An autonomous vehicle must be able to respond to the state of objects in the surrounding, be it stationary or in motion. This paper outlines the techniques to allow the car to be aware of its immediate surroundings in front of it while it is moving autonomously and to make decision on its next course of action. If the object in front is stationary or moving slowly, the autonomous vehicle could decide to go around it, provided there are no obstacles at the side of the object in front. If it is unable to go around it, it should stop within a safe distance from the object in front.

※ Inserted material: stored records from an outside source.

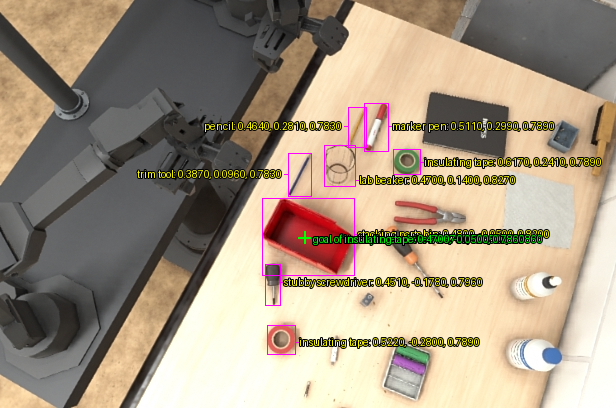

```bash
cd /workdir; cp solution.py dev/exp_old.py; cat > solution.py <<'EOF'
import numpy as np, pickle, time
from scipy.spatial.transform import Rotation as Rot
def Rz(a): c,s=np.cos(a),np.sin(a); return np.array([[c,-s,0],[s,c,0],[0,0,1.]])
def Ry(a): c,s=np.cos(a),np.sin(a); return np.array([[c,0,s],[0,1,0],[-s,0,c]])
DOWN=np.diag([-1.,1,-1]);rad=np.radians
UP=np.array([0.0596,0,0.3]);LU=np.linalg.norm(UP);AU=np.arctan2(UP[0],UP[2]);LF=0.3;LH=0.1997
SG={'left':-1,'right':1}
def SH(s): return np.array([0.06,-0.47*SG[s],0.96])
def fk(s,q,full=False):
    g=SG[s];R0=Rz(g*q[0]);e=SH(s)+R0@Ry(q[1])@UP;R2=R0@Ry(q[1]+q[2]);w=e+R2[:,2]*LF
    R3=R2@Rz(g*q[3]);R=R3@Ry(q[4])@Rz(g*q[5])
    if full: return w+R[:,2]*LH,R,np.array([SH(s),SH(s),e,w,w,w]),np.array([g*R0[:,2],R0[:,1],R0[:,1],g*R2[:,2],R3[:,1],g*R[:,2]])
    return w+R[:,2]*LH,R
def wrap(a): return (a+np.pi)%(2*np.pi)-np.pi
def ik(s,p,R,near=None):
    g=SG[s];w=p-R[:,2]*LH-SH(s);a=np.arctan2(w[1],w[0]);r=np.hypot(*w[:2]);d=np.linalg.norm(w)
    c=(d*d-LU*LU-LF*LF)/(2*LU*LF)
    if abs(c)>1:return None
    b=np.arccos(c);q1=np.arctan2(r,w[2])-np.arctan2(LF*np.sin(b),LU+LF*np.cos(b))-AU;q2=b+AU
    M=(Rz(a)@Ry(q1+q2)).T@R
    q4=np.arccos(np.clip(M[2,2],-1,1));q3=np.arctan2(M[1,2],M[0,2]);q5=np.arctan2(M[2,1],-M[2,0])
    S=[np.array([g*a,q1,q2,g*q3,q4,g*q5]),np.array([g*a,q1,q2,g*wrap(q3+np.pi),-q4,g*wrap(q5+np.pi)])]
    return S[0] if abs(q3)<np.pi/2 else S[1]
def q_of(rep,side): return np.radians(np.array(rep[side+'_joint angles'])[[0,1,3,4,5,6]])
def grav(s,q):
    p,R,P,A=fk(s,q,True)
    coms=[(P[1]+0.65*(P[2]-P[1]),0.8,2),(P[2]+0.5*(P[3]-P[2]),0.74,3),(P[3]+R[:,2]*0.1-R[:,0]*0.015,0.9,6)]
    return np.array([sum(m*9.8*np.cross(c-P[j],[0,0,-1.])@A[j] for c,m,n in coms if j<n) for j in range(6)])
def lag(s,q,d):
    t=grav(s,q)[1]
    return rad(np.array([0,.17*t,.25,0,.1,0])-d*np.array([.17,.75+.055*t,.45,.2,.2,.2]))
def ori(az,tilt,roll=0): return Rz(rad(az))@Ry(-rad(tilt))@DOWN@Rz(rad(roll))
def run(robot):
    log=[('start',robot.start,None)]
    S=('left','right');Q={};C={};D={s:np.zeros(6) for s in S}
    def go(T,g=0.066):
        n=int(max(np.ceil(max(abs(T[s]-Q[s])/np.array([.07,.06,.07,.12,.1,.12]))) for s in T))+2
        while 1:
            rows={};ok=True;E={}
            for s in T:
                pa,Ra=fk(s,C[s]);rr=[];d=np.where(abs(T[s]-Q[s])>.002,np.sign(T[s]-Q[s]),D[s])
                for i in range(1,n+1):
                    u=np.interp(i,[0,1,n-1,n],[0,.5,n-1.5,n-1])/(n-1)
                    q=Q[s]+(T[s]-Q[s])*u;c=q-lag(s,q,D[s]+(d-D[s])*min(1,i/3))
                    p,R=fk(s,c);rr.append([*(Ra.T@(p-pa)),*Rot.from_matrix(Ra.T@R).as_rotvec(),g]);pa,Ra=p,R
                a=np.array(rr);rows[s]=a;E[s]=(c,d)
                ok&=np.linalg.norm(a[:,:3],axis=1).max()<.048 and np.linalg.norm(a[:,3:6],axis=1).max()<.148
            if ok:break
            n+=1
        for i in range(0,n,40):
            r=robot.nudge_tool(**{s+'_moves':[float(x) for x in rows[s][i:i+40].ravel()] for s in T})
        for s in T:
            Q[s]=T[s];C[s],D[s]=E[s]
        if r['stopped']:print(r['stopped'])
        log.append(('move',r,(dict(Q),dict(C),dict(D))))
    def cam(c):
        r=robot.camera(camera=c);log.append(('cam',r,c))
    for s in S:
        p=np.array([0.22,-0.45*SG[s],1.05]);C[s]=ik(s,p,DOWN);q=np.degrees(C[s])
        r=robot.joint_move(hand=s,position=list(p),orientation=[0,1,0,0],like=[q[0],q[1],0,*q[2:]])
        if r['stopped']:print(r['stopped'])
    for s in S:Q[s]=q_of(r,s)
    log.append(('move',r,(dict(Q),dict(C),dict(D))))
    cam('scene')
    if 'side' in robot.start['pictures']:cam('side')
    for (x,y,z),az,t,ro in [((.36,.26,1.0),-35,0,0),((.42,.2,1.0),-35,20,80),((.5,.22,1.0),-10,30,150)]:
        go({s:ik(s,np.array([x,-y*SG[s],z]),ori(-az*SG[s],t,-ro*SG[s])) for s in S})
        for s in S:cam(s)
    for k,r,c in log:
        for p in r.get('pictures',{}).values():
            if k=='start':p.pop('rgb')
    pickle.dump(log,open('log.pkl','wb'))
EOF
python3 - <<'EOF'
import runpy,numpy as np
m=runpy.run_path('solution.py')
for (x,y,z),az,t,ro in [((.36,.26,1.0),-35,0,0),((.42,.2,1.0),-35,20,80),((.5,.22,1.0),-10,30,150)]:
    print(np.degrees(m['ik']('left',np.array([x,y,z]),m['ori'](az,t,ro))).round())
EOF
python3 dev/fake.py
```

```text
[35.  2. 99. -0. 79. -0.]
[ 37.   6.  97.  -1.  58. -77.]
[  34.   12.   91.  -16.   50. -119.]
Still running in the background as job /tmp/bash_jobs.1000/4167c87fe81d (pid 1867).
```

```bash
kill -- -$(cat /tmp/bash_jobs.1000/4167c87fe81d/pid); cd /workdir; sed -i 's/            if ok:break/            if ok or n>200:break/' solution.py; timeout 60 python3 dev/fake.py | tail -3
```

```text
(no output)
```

Several sensors are used to ascertain the proximity to surrounding front objects to make decision on the next movement. One of the techniques used is to apply fuzzy logic on the ultrasonic sensor readings to gauge the distance to front surrounding objects in fuzzy terms such as near, medium-distance or far. This method complements the trained neural network in making decisions on obstacle avoidance.
城市景观中基于神经模糊架构的自动驾驶避障
自动驾驶汽车必须能够对周围物体的状态做出反应,无论是静止的还是运动的。本文概述了允许汽车在自主移动时意识到其前方的直接环境并对其下一步行动做出决定的技术。如果前方物体静止或缓慢移动,自动驾驶汽车可以决定绕过它,前提是前方物体的侧面没有障碍物。如果它无法绕过它,它应该在与前方物体的安全距离内停下来。使用多个传感器来确定与周围前方物体的接近程度,以决定下一步的运动。其中一种技术是在超声波传感器读数上应用模糊逻辑,以模糊的方式测量与前方周围物体的距离,如近、中距离或远。该方法是对训练神经网络避障决策的补充。
本文章由计算机程序翻译,如有差异,请以英文原文为准。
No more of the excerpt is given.